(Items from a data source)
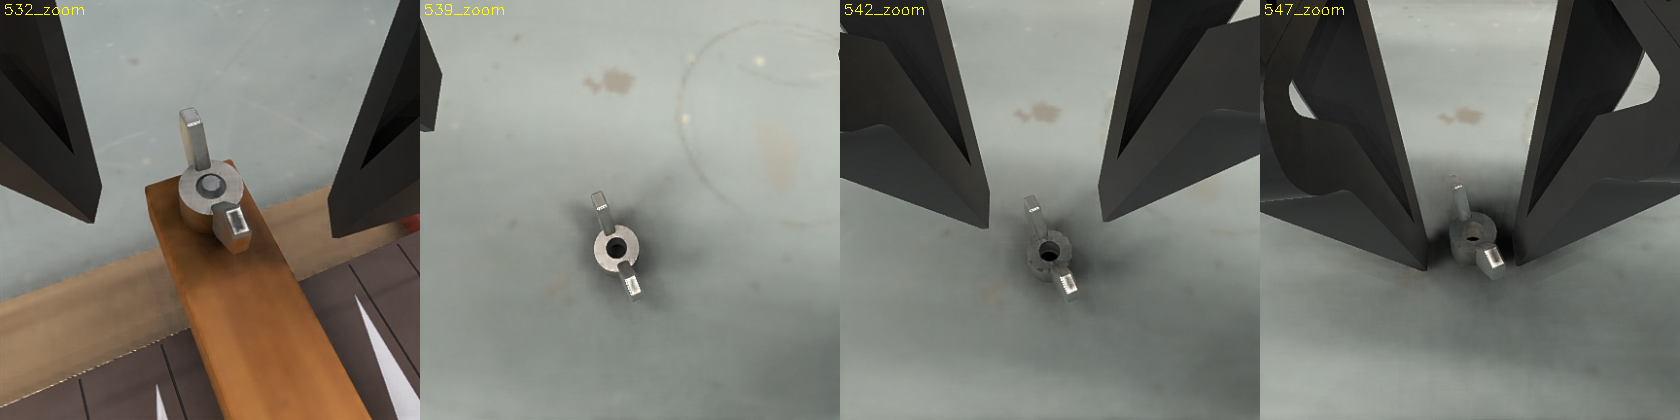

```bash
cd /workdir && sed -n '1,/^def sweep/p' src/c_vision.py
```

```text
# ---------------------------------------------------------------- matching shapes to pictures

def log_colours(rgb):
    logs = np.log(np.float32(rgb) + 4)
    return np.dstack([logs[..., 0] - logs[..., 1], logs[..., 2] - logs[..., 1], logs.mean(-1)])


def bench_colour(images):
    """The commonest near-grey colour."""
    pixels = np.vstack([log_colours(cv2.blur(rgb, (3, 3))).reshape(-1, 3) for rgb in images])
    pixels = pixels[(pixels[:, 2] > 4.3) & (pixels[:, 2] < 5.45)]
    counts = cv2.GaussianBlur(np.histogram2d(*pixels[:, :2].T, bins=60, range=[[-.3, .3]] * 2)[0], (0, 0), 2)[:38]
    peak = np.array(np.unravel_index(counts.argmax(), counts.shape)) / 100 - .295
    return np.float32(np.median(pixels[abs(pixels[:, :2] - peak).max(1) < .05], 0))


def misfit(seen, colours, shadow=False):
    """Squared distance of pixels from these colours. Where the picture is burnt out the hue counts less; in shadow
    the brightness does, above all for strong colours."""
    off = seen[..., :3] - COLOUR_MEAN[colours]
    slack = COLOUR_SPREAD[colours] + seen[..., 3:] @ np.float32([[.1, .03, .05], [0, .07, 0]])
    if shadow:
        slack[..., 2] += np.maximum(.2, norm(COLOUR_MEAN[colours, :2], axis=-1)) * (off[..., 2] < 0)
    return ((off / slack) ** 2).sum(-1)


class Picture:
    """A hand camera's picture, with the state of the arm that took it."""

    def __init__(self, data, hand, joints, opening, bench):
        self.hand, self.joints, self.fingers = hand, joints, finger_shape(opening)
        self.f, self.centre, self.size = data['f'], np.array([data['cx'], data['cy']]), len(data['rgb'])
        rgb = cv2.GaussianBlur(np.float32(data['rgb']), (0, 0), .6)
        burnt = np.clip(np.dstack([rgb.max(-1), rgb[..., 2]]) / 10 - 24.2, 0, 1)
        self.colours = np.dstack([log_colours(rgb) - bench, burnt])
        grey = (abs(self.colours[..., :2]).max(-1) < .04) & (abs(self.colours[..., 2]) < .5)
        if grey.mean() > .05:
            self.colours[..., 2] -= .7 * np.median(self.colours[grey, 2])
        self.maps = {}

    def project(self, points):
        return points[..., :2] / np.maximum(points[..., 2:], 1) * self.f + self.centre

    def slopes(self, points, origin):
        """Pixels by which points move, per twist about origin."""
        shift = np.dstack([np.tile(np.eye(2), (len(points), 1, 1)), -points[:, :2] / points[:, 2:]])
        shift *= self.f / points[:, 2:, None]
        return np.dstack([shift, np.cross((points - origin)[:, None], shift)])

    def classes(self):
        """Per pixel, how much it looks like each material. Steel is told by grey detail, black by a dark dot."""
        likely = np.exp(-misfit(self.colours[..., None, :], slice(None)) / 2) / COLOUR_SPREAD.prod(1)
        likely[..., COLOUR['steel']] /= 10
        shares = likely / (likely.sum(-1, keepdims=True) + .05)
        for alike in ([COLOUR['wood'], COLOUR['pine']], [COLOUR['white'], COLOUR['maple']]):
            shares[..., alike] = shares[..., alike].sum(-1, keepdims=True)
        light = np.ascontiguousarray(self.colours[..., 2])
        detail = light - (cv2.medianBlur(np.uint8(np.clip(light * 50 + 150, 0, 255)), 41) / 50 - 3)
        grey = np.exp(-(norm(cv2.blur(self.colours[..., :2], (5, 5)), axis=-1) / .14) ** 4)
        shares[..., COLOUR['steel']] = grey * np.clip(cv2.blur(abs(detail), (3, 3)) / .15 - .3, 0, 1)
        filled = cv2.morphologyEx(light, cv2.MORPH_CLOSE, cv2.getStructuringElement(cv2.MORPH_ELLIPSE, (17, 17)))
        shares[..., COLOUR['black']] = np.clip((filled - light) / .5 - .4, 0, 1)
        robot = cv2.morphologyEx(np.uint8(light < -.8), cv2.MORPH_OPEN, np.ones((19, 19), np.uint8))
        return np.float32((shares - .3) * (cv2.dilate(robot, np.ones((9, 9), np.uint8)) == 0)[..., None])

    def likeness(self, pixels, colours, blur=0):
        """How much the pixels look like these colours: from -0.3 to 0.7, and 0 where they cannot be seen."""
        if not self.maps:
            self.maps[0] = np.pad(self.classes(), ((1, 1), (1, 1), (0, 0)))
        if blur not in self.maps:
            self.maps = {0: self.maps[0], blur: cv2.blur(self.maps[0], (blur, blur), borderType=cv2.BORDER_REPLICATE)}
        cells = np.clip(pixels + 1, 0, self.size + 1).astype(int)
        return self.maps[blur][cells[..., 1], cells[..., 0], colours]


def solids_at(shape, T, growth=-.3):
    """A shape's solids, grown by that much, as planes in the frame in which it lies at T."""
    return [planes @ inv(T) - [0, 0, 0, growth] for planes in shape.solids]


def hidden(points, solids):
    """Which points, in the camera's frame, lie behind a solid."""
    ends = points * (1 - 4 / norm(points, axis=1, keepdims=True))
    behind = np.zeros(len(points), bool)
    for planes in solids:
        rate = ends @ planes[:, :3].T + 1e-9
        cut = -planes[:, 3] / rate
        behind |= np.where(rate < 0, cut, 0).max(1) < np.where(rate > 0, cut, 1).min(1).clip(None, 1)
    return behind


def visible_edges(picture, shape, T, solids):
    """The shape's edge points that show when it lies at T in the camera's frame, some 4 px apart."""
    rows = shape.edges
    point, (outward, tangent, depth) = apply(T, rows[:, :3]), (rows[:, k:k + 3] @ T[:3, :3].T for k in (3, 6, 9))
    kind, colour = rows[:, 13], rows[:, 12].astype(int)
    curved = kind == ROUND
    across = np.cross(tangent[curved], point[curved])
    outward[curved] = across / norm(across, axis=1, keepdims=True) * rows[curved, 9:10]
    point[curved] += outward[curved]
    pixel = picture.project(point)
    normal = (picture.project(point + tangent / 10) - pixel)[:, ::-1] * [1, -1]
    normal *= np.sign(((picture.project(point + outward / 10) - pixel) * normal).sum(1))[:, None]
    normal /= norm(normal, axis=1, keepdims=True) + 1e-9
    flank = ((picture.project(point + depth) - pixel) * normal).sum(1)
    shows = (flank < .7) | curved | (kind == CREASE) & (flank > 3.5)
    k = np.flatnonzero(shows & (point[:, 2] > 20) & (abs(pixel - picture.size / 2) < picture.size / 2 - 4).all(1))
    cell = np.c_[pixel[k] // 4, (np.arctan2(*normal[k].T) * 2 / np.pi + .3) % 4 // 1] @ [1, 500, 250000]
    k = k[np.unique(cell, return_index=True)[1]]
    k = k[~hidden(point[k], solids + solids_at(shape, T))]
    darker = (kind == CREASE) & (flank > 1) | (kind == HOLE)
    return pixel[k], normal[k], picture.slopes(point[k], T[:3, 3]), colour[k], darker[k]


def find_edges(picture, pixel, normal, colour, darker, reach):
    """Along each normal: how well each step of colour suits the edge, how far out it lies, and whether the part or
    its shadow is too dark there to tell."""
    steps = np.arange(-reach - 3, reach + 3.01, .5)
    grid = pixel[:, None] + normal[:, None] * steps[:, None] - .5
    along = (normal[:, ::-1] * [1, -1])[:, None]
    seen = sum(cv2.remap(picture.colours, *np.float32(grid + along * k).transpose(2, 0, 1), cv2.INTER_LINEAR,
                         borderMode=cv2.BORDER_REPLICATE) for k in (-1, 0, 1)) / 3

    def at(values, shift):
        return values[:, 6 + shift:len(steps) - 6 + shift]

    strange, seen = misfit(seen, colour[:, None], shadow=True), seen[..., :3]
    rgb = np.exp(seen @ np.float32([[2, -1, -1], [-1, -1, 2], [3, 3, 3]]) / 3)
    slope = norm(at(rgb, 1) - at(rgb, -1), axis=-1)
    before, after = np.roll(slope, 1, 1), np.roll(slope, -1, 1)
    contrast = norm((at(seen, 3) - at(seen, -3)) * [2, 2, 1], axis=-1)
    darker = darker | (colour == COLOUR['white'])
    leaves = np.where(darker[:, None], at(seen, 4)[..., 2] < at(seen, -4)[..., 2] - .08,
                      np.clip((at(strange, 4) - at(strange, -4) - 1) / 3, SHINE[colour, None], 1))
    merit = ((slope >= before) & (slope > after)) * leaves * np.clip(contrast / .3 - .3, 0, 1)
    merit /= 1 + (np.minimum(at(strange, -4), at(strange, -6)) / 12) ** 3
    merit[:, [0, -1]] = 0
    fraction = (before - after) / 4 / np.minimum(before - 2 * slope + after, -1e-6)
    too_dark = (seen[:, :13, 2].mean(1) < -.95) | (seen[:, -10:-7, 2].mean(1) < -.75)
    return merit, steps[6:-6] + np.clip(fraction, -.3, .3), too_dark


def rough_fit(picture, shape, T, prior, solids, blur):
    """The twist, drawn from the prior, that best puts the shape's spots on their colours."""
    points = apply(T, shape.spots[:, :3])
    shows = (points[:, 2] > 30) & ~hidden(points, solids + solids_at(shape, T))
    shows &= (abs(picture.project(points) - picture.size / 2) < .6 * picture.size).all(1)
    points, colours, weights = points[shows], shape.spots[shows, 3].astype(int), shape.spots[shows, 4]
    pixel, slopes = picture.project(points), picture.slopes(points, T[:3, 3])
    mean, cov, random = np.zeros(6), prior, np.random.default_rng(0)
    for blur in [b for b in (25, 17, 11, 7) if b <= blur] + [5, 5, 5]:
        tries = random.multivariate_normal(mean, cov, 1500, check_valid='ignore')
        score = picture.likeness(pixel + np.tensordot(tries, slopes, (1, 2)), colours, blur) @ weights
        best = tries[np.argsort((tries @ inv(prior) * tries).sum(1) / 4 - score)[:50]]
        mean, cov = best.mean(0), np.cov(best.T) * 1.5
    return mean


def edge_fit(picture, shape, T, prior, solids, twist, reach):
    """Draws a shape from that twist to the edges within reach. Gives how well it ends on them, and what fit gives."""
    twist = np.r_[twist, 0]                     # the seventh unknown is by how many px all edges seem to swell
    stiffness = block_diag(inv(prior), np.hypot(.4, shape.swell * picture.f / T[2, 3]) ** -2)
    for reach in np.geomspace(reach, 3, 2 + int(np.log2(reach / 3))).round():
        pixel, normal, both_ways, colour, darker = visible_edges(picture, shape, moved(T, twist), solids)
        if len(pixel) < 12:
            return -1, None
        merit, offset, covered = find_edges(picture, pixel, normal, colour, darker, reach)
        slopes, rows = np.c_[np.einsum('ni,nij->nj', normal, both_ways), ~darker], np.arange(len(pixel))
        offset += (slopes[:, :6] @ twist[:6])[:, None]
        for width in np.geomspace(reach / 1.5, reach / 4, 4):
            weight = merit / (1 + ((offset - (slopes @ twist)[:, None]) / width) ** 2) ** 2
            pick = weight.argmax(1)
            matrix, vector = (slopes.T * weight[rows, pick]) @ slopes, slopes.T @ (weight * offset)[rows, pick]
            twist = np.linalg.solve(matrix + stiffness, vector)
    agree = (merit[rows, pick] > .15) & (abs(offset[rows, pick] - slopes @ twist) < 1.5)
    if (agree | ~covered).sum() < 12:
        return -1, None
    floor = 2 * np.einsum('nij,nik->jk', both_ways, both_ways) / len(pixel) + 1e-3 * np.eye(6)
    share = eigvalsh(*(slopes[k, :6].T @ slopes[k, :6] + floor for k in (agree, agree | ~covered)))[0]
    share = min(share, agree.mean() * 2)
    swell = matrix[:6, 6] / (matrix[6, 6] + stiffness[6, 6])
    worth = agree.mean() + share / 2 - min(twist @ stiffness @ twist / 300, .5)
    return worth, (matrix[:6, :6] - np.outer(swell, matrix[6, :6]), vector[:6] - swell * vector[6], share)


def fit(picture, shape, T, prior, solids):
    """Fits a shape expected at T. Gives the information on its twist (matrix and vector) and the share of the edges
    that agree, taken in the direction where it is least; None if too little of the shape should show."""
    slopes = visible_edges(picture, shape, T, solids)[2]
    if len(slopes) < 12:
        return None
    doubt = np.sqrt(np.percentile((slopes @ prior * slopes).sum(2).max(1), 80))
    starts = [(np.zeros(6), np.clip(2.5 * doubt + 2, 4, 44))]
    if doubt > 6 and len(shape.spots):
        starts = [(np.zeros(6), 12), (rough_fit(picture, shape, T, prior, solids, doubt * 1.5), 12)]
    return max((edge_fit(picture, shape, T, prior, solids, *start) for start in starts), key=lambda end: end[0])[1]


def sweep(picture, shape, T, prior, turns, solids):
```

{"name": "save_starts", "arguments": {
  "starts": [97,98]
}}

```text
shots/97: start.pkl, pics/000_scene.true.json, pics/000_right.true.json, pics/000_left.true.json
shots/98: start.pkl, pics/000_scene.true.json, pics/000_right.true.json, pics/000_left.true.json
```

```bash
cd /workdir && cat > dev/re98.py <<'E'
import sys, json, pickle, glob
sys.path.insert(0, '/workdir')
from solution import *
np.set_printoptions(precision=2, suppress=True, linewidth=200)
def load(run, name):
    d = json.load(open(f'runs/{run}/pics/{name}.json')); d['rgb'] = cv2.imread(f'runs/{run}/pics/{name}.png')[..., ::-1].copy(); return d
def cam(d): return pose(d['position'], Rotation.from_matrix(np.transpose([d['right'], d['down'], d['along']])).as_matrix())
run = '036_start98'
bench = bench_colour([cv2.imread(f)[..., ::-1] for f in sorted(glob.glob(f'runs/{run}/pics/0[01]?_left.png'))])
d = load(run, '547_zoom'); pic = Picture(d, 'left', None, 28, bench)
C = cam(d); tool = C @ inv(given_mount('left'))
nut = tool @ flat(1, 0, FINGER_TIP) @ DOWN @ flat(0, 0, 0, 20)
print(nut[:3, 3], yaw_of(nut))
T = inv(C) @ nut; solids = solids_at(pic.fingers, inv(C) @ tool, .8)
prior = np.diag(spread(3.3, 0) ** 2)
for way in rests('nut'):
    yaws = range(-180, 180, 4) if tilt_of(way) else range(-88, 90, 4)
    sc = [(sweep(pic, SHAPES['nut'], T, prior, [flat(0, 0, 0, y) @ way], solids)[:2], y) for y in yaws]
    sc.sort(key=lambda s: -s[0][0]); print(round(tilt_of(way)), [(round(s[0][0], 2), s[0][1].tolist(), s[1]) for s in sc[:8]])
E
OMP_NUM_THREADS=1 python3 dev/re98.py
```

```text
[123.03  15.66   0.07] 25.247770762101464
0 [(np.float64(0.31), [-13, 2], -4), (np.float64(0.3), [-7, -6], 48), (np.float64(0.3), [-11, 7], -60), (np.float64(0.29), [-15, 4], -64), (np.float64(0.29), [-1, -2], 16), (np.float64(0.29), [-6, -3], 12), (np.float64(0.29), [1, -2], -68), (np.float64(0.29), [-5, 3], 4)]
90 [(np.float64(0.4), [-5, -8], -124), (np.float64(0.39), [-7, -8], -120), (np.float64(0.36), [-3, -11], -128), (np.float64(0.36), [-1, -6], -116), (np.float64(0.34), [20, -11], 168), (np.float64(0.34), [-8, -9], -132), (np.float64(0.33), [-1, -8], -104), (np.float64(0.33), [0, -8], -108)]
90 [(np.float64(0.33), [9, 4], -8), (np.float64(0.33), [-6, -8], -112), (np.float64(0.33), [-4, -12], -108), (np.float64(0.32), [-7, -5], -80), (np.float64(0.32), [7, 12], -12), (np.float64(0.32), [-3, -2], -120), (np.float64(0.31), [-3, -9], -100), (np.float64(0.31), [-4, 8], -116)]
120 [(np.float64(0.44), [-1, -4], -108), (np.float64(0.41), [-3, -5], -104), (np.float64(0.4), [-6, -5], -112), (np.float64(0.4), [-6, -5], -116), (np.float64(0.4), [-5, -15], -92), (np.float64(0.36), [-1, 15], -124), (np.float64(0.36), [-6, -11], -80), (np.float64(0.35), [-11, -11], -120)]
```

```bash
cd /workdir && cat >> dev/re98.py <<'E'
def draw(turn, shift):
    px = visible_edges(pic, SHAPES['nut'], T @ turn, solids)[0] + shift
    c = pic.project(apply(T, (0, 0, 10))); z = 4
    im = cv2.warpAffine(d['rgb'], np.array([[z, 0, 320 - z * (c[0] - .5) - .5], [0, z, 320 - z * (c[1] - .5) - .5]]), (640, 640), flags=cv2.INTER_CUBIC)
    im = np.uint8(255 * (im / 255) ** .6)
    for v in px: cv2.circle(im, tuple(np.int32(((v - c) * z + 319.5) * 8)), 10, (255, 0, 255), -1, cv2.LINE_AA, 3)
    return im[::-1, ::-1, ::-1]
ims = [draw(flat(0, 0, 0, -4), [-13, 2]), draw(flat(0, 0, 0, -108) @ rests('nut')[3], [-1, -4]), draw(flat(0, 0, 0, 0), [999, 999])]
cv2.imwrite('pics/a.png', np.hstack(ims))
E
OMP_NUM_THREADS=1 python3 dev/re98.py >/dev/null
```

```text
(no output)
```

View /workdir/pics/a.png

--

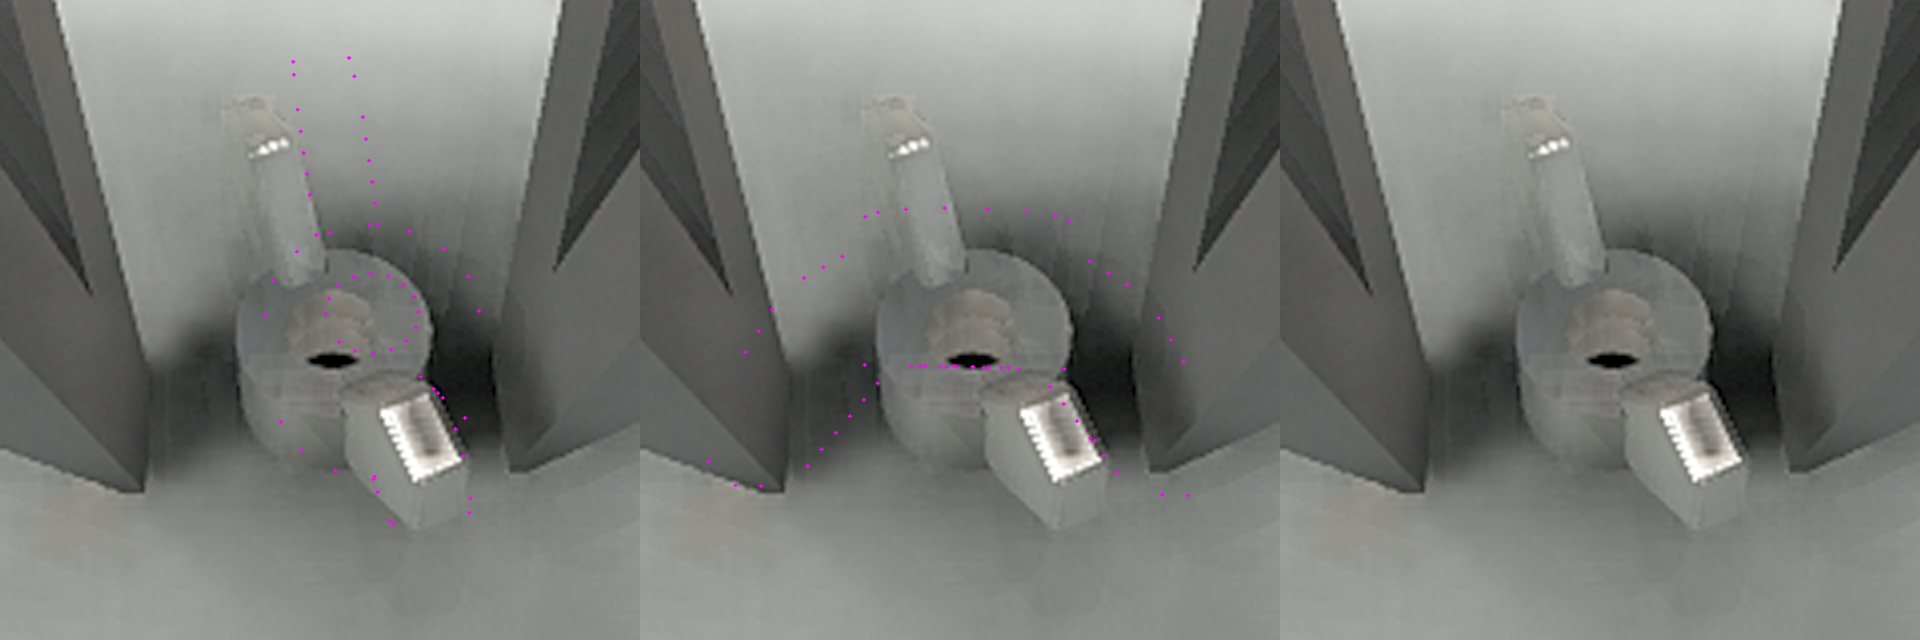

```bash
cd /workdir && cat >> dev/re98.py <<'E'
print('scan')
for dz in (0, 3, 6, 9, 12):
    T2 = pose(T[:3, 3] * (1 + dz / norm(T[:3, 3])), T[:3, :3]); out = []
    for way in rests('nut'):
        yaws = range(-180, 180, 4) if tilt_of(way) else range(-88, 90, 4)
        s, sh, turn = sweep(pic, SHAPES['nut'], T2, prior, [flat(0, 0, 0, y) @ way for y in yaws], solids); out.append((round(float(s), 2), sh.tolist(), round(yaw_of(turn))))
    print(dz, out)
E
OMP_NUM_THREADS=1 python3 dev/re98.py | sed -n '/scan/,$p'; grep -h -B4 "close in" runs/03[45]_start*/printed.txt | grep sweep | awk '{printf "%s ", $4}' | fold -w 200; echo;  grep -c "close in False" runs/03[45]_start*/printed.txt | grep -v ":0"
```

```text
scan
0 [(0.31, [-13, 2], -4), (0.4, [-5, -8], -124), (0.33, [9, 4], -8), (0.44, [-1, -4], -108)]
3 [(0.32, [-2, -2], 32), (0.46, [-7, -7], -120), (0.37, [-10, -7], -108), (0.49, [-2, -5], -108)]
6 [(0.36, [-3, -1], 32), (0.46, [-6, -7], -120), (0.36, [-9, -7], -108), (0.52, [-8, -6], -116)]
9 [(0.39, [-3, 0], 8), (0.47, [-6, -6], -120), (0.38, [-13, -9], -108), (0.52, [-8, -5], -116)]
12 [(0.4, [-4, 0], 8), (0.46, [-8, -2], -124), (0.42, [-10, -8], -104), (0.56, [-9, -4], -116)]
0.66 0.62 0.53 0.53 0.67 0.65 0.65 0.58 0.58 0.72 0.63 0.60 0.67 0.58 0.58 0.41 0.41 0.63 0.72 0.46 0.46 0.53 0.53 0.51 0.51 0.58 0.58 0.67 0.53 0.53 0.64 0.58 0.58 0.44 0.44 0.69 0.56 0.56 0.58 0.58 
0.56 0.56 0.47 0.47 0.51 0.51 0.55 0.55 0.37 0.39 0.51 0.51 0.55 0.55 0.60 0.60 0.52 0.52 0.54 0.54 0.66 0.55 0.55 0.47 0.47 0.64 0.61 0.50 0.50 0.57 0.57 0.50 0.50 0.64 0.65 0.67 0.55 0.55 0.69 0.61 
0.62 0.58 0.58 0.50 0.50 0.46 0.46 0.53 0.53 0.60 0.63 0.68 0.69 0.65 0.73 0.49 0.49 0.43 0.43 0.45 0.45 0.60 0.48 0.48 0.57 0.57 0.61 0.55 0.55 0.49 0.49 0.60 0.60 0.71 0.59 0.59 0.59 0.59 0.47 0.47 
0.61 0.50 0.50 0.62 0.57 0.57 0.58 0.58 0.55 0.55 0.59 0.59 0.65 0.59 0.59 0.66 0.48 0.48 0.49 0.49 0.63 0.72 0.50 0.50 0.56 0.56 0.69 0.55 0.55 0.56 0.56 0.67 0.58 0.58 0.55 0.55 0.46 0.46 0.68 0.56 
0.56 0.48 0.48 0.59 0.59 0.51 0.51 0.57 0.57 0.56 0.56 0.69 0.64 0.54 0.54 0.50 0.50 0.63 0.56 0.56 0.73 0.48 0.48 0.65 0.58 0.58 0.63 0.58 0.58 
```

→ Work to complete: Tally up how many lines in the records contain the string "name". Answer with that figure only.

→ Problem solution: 3